Leadership Competencies

• Communication and Influence
  • Build communication channels across Maze for sharing information.
  • Influence Senior Management decisions through persuasive arguments.
  • Respectfully address differing opinions leading to support of decision.
• Teamwork and Collaboration
  • Champion partnerships and connections across Maze.
  • Proactively address issues that could result in breakdown of team relationships.
  • Spotlight team and individual contributions in public forums.
• Execution and Results
  • Address gaps and leverage strengths to get best results.
  • Maintain a steadying presence and clarify priorities during change.
  • Anticipate and remove barriers that put functional/corporate goals at risk.
• Develop Others and Self
  • Remove barriers to staff development and empower them to make their own decisions.
  • Stay current on industry trends and keep direct reports prepared and responsive.

What We’re Looking For

• Bachelor’s degree required; advanced degree in life sciences preferred.
• 7+ years or equivalent relevant experience in regulatory affairs in the biopharmaceutical industry.
• Strong understanding of ICH guidelines and US/EU regulatory requirements, with experience supporting global regulatory filings.
• Hands‑on experience preparing and managing IND/CTAs and related submissions required; NDA/MAA experience a plus.
• Ability to manage multiple projects in a fast‑paced environment, proactively identifying challenges and collaborating cross‑functionally to develop solutions.
• Strong organizational and communication skills, with the ability to clearly convey regulatory concepts to cross‑functional teams.
• Comfortable working in a dynamic, small‑company environment with broad responsibilities and evolving priorities.

About Maze Therapeutics

Maze Therapeutics is a clinical‑stage biopharmaceutical company harnessing the power of human genetics to develop novel, small‑molecule precision medicines for patients living with renal, cardiovascular, and related metabolic diseases, including obesity.
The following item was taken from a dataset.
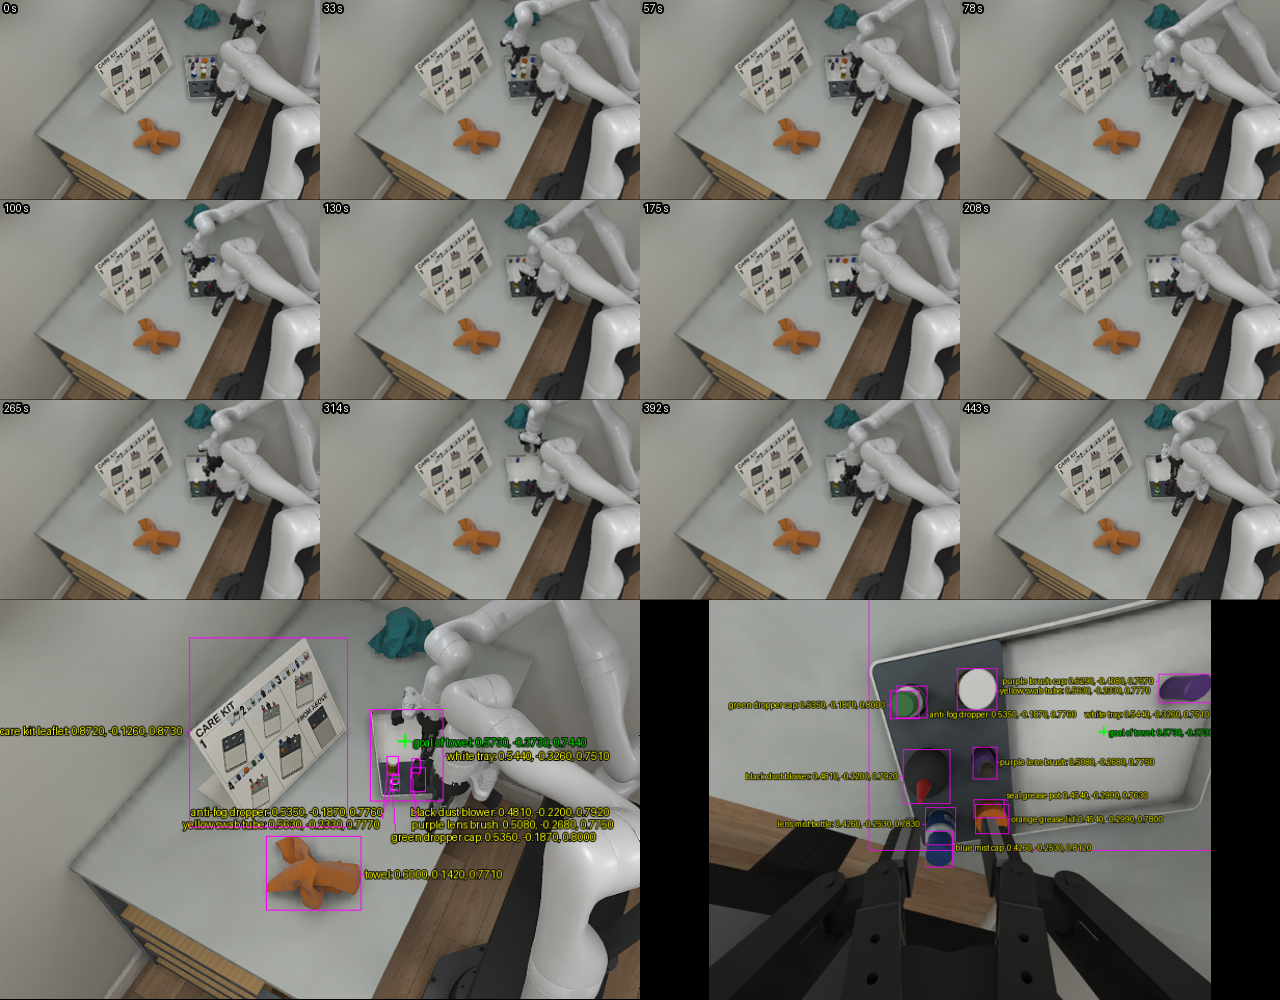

The company is advancing a pipeline using its Compass platform, which identifies and characterizes genetic variants linked to disease pathways and then links those variants to specific patient groups through variant functionalization. The pipeline is led by two wholly owned programs, MZE829 and MZE782, representing novel precision‑medicine approaches for chronic kidney disease. Maze is based in South San Francisco.

Salary & Benefits

The expected annual salary range for employees located in the San Francisco Bay Area is $196,000–$240,000, plus an annual performance bonus. The position is eligible for equity incentive and comprehensive benefits, including medical, dental, vision, mental health, 401(k) with employer match, and generous holiday and PTO policy.